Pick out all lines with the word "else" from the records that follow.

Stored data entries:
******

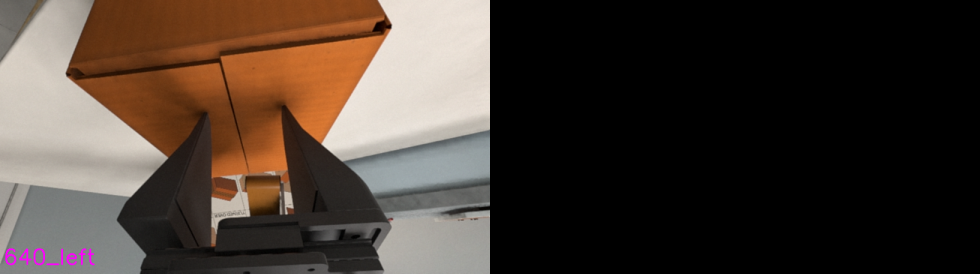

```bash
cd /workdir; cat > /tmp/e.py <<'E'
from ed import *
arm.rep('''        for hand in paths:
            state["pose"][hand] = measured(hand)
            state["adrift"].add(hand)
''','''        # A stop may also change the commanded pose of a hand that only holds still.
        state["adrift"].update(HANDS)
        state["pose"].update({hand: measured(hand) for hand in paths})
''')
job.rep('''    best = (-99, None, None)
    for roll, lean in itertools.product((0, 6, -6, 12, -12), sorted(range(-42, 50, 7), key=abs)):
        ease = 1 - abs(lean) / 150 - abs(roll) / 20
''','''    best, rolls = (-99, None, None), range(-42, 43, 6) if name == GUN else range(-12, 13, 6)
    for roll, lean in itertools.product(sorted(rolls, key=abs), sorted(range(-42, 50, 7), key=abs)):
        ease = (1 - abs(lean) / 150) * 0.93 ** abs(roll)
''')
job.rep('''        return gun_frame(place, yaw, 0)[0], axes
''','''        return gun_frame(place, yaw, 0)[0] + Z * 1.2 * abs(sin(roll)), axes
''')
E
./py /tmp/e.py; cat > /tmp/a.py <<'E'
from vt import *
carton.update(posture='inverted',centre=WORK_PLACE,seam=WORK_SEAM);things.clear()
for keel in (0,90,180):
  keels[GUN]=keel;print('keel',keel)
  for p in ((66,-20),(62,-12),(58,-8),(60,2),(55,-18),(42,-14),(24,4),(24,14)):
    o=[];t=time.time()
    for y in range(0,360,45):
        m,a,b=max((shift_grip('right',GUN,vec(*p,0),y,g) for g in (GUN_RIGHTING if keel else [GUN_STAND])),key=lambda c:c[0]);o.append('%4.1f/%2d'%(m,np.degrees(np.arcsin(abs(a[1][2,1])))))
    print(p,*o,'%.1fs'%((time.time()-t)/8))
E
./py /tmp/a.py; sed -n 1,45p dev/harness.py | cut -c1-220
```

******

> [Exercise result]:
''','''    best, rolls = (-99, None, None), range(-42, 43, 6) if name == GUN else range(-12, 13, 6)
        m,a,b=max((shift_grip('right',GUN,vec(*p,0),y,g) for g in (GUN_RIGHTING if keel else [GUN_STAND])),key=lambda c:c[0]);o.append('%4.1f/%2d'%(m,np.degrees(np.arcsin(abs(a[1][2,1])))))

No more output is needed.